La Journée africaine de la fonction publique, un laboratoire continental
Quinze mois à peine après la pandémie qui a mis à nu la vulnérabilité des administrations africaines, la 10ᵉ Journée africaine de la fonction publique (JAFP) s’est tenue à Addis-Abeba sous l’œil vigilant de l’Union africaine. Ministres, hauts fonctionnaires, universitaires et partenaires au développement y ont planché trois jours durant sur la résilience administrative, thème devenu incontournable depuis que la digitalisation s’impose comme socle d’une gouvernance équitable. Dans ce cénacle, chaque délégation avait la charge de démontrer, preuves à l’appui, la pertinence de ses réformes. L’exercice tenait autant de la revue de projets que de la diplomatie d’influence, tant il est vrai que l’efficacité administrative constitue désormais un atout géopolitique majeur.
Brazzaville déroule sa feuille de route numérique
Confiée à Christian Aboké-Ndza, directeur de cabinet du ministre d’État en charge de la Fonction publique, la délégation congolaise a misé sur une communication offensive, chiffres et maquettes à l’appui. Dans la droite ligne du projet présidentiel « Ensemble, poursuivons la marche », l’orateur a détaillé un arsenal d’innovations : enrôlement biométrique de quelque 105 000 agents civils, déploiement d’un Système intégré de gestion des ressources humaines de l’État (SIGRH) et interconnexion progressive des directions techniques. À ces actions s’ajoutent la création d’un Répertoire interministériel des métiers, l’étude d’un futur système de gestion électronique des documents et l’opérationnalisation d’un portail citoyen destiné à raccourcir la distance symbolique entre administration et administrés. L’objectif affiché, « rapprocher le service public des usagers », se veut la déclinaison concrète de la Charte africaine sur les valeurs et principes du service public, que le Congo a intégrée dans son nouveau cadre légal.
Réactions mesurées, enjeux réels
Les participants ont salué l’audace de Brazzaville, sans dissimuler leurs interrogations sur la soutenabilité budgétaire d’un tel chantier. Plusieurs observateurs rappellent que la biométrie, coûteuse à l’amorçage, produit ses économies à moyen terme seulement si le contrôle interne reste rigoureux. Le directeur de cabinet a saisi la tribune pour solliciter de la Commission de l’Union africaine un appui technique à l’élaboration des rapports de suivi de la Charte, obtenant in fine la promesse d’une session de formation pour les cadres congolais. Au-delà de la reconnaissance protocolaire, cet accompagnement constitue un gage de crédibilité : il ancre la réforme congolaise dans un cadre d’évaluation continental et la soumet à un devoir de redevabilité qui fera office de test grandeur nature.
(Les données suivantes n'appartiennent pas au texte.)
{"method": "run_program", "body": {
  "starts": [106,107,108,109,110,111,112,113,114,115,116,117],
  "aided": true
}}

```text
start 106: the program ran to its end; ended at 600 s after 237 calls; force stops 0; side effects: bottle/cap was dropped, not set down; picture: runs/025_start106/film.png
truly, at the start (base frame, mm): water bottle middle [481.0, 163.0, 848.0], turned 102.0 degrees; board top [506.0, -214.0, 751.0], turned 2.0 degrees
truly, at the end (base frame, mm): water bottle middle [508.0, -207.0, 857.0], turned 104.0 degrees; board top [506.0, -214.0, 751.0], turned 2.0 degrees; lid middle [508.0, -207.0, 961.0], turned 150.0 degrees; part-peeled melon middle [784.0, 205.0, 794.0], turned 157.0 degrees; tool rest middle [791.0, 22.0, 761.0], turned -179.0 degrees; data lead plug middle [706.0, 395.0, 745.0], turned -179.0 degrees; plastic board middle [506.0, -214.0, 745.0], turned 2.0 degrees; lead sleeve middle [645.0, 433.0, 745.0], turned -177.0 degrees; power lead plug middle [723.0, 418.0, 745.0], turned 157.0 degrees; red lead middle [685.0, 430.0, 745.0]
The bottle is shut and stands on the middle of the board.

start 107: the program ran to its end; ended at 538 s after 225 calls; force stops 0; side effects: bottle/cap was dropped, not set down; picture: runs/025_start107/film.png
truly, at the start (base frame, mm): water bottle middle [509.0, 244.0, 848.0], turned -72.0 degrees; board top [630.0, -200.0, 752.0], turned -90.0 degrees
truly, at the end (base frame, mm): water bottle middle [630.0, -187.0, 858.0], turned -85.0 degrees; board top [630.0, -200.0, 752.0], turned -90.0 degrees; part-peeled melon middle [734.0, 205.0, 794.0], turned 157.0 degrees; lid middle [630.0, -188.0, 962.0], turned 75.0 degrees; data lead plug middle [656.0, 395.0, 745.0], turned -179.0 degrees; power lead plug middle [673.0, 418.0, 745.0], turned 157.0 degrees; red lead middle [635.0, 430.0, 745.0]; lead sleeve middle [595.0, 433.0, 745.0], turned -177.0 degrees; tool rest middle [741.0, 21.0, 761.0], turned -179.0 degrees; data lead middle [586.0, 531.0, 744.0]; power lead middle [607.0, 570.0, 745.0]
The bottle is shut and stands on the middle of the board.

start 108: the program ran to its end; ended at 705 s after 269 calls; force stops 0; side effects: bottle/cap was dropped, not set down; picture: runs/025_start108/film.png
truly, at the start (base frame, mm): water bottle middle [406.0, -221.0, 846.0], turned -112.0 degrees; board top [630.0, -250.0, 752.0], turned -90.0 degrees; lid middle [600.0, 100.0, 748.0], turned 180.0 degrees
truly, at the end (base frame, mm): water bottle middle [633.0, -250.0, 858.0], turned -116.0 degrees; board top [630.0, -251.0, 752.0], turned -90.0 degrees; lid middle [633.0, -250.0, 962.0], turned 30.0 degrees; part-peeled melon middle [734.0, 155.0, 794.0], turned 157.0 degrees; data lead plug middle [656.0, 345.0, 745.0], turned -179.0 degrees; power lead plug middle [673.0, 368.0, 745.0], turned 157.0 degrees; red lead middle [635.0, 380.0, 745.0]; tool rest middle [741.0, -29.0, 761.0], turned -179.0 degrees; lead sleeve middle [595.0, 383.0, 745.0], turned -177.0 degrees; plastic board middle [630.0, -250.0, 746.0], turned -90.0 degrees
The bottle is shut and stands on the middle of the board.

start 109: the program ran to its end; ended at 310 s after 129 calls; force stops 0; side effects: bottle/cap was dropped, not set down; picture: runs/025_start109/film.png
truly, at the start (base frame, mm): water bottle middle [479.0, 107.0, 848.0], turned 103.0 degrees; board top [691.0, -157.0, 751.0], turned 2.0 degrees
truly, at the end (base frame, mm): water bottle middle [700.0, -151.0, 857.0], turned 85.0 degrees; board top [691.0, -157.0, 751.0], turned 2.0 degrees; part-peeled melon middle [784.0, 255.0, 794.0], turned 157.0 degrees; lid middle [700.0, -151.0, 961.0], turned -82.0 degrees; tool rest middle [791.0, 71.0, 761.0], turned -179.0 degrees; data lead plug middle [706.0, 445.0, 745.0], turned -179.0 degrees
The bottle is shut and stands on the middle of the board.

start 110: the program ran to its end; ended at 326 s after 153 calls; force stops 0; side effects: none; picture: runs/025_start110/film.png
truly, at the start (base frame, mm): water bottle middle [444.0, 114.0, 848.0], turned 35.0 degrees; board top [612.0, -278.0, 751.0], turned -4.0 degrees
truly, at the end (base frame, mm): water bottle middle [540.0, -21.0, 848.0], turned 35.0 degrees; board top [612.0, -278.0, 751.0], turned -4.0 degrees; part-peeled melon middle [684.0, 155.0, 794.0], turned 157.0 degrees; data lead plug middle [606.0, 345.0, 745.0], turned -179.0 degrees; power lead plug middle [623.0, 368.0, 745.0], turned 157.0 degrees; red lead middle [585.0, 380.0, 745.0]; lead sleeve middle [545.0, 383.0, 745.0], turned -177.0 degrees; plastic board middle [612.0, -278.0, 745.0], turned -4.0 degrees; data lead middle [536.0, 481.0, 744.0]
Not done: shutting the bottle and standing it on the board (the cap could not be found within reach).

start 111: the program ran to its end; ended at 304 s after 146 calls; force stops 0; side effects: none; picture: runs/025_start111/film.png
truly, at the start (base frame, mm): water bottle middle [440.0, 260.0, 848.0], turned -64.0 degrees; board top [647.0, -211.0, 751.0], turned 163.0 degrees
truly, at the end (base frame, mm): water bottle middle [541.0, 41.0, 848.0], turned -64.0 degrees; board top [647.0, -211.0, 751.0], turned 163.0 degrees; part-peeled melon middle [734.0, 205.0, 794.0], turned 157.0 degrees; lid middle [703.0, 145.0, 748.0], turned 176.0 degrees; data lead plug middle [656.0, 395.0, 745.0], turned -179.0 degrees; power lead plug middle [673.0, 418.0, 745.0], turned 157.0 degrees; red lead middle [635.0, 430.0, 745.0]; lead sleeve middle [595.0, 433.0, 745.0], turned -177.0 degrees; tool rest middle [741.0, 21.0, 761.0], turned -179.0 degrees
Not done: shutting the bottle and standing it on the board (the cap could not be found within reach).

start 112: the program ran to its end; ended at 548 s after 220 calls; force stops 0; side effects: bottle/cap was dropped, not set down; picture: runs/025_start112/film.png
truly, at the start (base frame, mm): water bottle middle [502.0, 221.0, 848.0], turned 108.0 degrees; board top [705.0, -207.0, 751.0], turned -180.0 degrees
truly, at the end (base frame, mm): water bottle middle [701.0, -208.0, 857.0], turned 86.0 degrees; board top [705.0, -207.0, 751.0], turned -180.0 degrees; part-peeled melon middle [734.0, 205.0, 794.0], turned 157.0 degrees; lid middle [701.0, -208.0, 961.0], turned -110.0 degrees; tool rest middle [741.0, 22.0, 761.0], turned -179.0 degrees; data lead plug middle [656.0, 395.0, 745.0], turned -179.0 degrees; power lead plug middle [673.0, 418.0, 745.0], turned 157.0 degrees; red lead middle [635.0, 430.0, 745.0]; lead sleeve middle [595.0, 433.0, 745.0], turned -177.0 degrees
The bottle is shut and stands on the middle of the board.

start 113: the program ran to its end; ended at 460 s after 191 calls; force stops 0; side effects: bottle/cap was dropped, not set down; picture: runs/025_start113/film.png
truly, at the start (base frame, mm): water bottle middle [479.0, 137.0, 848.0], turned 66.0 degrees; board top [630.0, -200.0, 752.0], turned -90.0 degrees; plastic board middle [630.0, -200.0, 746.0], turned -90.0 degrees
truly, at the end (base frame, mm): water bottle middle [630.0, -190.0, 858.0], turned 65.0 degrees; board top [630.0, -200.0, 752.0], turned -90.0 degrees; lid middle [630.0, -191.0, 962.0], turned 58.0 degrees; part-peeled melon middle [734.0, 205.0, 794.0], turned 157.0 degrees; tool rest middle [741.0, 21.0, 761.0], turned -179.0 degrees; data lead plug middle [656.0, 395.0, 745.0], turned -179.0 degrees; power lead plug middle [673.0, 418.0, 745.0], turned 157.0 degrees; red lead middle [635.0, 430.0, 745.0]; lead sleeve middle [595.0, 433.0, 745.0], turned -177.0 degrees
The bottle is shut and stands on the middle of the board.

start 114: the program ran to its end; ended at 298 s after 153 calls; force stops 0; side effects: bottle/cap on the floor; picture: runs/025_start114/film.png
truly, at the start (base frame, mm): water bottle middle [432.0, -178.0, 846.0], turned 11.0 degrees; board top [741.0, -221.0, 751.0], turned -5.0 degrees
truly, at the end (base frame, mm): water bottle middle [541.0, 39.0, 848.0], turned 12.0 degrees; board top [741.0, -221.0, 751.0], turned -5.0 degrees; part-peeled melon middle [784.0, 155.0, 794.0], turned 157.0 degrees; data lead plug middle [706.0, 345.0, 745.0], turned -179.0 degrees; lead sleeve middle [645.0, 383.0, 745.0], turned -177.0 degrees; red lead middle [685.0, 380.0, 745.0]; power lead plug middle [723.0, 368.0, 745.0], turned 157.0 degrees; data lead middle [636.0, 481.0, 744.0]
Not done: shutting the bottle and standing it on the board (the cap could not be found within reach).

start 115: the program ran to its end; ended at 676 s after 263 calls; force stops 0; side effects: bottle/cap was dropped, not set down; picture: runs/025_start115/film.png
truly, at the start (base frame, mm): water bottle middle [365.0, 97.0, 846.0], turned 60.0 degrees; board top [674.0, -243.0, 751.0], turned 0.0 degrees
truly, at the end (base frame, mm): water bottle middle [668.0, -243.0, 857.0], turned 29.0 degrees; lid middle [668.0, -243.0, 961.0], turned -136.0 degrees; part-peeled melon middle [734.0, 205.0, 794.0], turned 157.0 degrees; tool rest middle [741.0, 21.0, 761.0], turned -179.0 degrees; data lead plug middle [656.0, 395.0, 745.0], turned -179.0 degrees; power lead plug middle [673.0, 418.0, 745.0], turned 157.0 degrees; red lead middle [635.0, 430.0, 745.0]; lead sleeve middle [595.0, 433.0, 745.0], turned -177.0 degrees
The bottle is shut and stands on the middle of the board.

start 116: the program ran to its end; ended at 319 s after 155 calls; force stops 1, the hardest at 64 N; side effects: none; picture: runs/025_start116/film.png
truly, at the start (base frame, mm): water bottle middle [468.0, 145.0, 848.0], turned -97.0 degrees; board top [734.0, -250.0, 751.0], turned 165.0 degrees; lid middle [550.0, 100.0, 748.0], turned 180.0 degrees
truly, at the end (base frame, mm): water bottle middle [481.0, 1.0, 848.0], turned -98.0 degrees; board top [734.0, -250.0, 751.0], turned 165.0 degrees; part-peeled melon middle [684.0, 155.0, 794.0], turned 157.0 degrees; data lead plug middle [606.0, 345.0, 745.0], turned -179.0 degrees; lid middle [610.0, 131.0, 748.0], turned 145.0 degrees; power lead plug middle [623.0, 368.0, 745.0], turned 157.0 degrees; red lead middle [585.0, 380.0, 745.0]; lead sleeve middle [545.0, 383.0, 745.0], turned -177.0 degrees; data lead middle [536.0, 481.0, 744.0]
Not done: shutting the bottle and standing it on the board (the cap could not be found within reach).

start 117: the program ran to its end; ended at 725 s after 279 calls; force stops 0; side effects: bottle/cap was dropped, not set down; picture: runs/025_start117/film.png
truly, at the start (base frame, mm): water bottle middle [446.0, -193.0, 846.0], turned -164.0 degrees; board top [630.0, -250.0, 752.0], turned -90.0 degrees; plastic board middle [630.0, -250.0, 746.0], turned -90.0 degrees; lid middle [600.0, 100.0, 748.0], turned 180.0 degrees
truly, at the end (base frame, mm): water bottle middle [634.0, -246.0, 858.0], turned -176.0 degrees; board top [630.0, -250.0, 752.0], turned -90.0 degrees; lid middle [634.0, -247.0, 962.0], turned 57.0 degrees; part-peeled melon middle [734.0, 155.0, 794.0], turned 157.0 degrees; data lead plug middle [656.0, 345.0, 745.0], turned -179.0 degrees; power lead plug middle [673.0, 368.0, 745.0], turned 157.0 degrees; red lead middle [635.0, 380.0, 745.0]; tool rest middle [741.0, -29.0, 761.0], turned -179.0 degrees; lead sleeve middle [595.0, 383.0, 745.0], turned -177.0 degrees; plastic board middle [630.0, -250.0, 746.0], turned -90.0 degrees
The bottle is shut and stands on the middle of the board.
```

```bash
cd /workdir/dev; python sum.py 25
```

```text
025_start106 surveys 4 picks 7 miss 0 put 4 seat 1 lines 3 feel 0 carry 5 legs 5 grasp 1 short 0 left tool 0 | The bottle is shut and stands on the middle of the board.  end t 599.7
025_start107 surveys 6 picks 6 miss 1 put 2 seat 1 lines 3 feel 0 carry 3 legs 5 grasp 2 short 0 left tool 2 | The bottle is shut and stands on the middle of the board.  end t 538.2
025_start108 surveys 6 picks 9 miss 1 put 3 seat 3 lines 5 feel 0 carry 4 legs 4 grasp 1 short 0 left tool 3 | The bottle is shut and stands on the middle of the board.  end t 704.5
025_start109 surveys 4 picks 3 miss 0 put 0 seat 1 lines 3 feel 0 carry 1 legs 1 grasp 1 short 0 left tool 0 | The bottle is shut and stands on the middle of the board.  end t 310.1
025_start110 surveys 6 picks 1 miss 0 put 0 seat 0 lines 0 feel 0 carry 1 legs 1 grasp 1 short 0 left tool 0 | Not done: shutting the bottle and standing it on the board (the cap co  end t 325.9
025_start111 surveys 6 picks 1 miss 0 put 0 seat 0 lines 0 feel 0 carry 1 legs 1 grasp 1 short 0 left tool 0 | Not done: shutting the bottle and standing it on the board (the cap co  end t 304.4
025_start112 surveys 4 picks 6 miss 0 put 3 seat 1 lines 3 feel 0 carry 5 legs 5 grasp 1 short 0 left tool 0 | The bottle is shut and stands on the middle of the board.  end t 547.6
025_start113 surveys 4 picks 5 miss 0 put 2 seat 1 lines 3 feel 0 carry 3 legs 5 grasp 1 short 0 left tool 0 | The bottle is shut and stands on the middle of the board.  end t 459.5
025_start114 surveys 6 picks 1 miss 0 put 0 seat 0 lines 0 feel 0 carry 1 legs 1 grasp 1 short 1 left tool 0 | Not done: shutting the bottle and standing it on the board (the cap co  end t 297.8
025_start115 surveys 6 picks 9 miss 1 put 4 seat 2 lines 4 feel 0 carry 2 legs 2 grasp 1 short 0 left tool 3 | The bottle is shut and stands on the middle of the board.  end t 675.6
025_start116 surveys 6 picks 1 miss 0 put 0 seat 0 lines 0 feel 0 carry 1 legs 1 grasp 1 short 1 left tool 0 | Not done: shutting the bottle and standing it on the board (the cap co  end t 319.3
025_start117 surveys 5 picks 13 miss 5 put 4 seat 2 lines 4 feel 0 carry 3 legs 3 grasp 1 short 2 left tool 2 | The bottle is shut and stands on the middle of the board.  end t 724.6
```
La société civile, variable d’ajustement ou acteur stratégique ?
Point de détail pour certains, pivot démocratique pour d’autres, la participation de la société civile a occupé une place non négligeable dans l’allocution congolaise. Christian Aboké-Ndza a mis en avant le Comité national du dialogue social ainsi que les conseils consultatifs dédiés aux femmes, aux jeunes et aux personnes handicapées. Sur le papier, ces dispositifs répondent aux exigences d’inclusivité célébrées par l’Union africaine. Reste à savoir si, dans les faits, les organisations non gouvernementales auront un droit de regard substantiel sur la mise en œuvre technique des solutions numériques. Plusieurs experts présents à Addis-Abeba ont averti : « La modernisation ne se mesure pas seulement en kilomètres de fibre optique, elle se jauge à l’aune de la confiance citoyenne ». Cet avertissement, prononcé avec diplomatie, souligne que toute transformation administrative qui négligerait la culture du service risquerait de reproduire les biais qu’elle prétend corriger.
Cap sur 2027 : entre espoirs et incertitudes
La prochaine édition de la JAFP, programmée en 2027 toujours en Éthiopie, servira de banc d’essai aux promesses formulées cette année. Brazzaville, désormais sous le regard d’un réseau d’experts continentaux, devra démontrer la pérennité de son infrastructure numérique, mais aussi sa capacité à former et retenir des fonctionnaires qualifiés. À moyen terme, la réussite congolaise pourrait constituer un précédent pour les États d’Afrique centrale longtemps jugés en retard sur la digitalisation. À l’inverse, un ralentissement ferait figure d’argument pour les partisans d’une réforme plus graduelle. L’enjeu dépasse donc la seule administration : il touche à la compétitivité régionale et à la crédibilité du multilatéralisme africain. Entre volontarisme politique et contraintes structurelles, l’État congolais se trouve face à un pari de cohérence : inscrire la technologie au service d’un contrat social renouvelé, et non l’inverse.